Serious complications occurred in 7 patients: 3 PE/DVT (including 1 death), 4 renal failure (including 2 deaths), 3 septic episodes. T was discontinued in 3 patients because of neuropathy.

The study was closed early because of the rate of serious adverse events. Both renal failure and thromboembolism occurred early in treatment suggesting that the combination of T with MP in the presence of a high tumour burden is particularly toxic. The combination does however appear effective and toxicity might be reduced if treatment with T follows initial cytoreduction.

A Study Of The Safety And Efficacy Of Thalidomide Combined With Vincristine, Adriamycin And Dexamethasone (T-VAD) In The Treatment Of Younger Patients With Multiple Myeloma: A UK Myeloma Forum Pilot Study

Heather Oakervee, Clinical Research Fellow and Jamie Cavenagh, Consultant Haematologist. St Bartholomew's and The Royal London Hospitals. London EC1A 7BE

Thalidomide (T) alone is effective in advanced myeloma and is synergistic with dexamethasone. This pilot study assesses the feasibility of and outcome to T with VAD and the effect on stem cell (PBSC) harvest and subsequent high dose melphalan (HDM).

Newly diagnosed/relapsed patients suitable for HDM with PBSC support were recruited. An initial course of VAD (V 0.4mg/day, A 9mg/m2/day and D 40mg/day each on D 1-4) was administered. A PBSC harvest was performed using cyclophosphamide (C) 1.5mg/m2 and GCSF (D+4-12) priming with collection of PBSC on D+10-12. Patients then commenced T at a dose of 200mg/day, increasing to 400mg after 3 weeks if tolerated and VAD continued 3 weekly to 6 courses (maximum). Upon achieving maximal response, T was stopped and a second C-primed harvest performed. Patients then proceeded to melphalan 200 mg/m2 and methylprednisolone 2g (D0-+4) with PBSCT using the second PBSCH. T maintenance (50 mg increasing to 100 mg) was commenced following regeneration.
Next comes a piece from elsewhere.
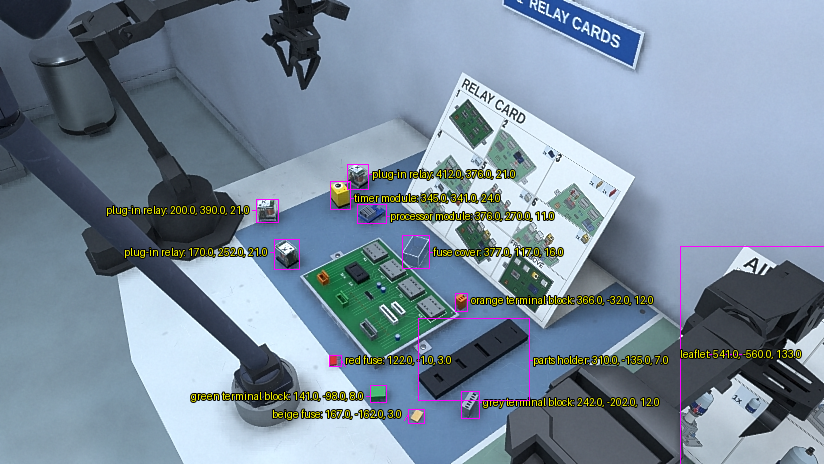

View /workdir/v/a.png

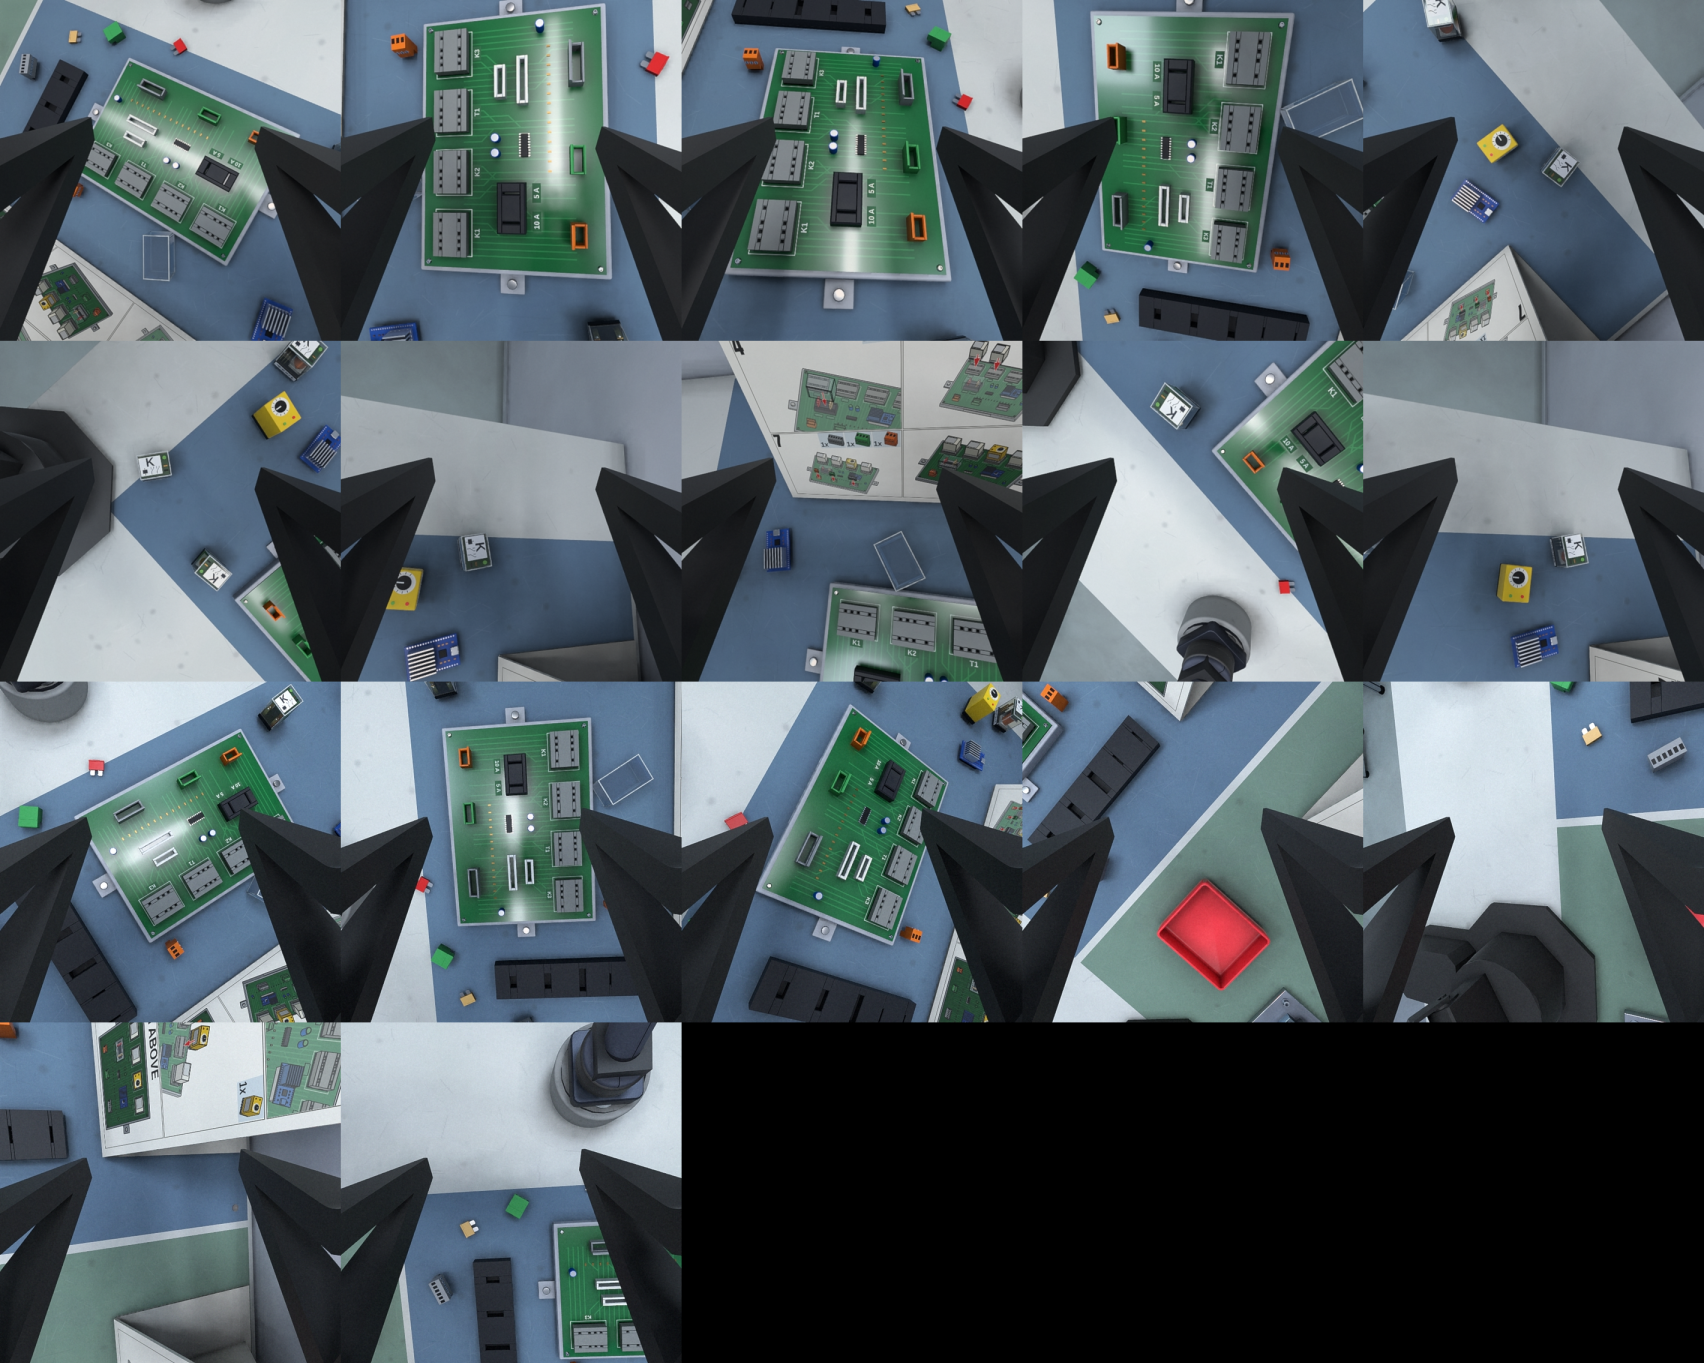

Twenty one patients (16M; 5F) median age 58 years (40-64) have been treated. 11 have received HDM & PBSCT to date; 8 T-VAD only and 2 VAD and C only. The overall response rates for those patients who have received T-VAD are 5 CR (absent M band); 5VGPR (>90% reduction in M band) 3 GPR (>75% reduction) and 1 death on commencing T-VAD from progressive disease. Of the patients who have received T-VAD and HDM the responses are CR 5; VGPR 1; GPR 3. Two patients died during autografting of respiratory sinsitial virus pneumonitis. Sixteen of 21 patients had stem cells successfully collected after the first dose of C (Median collection 4.9 x 106 CD34 cells/kg; range 2.9-19.2); 2 failed to mobilise and 3 patients did not undergo harvesting. At second mobilisation 10/13 patients had successful collections (median 4.405 x 106 CD34 cells/kg (range 3.04-8.24)) and 3 patients failed to mobilise (1 had previously failed and one heavily pretreated) Median time to neutrophil engraftment was 14 days (11-18) and to platelet engraftment 10 days (9-30; N=9). There have been 4 line related thromboses and 1 pulmonary embolism.

T-VAD appears effective as treatment of myeloma and the addition of thalidomide to VAD does not appear to prejudice PBSC harvesting or subsequent engraftment.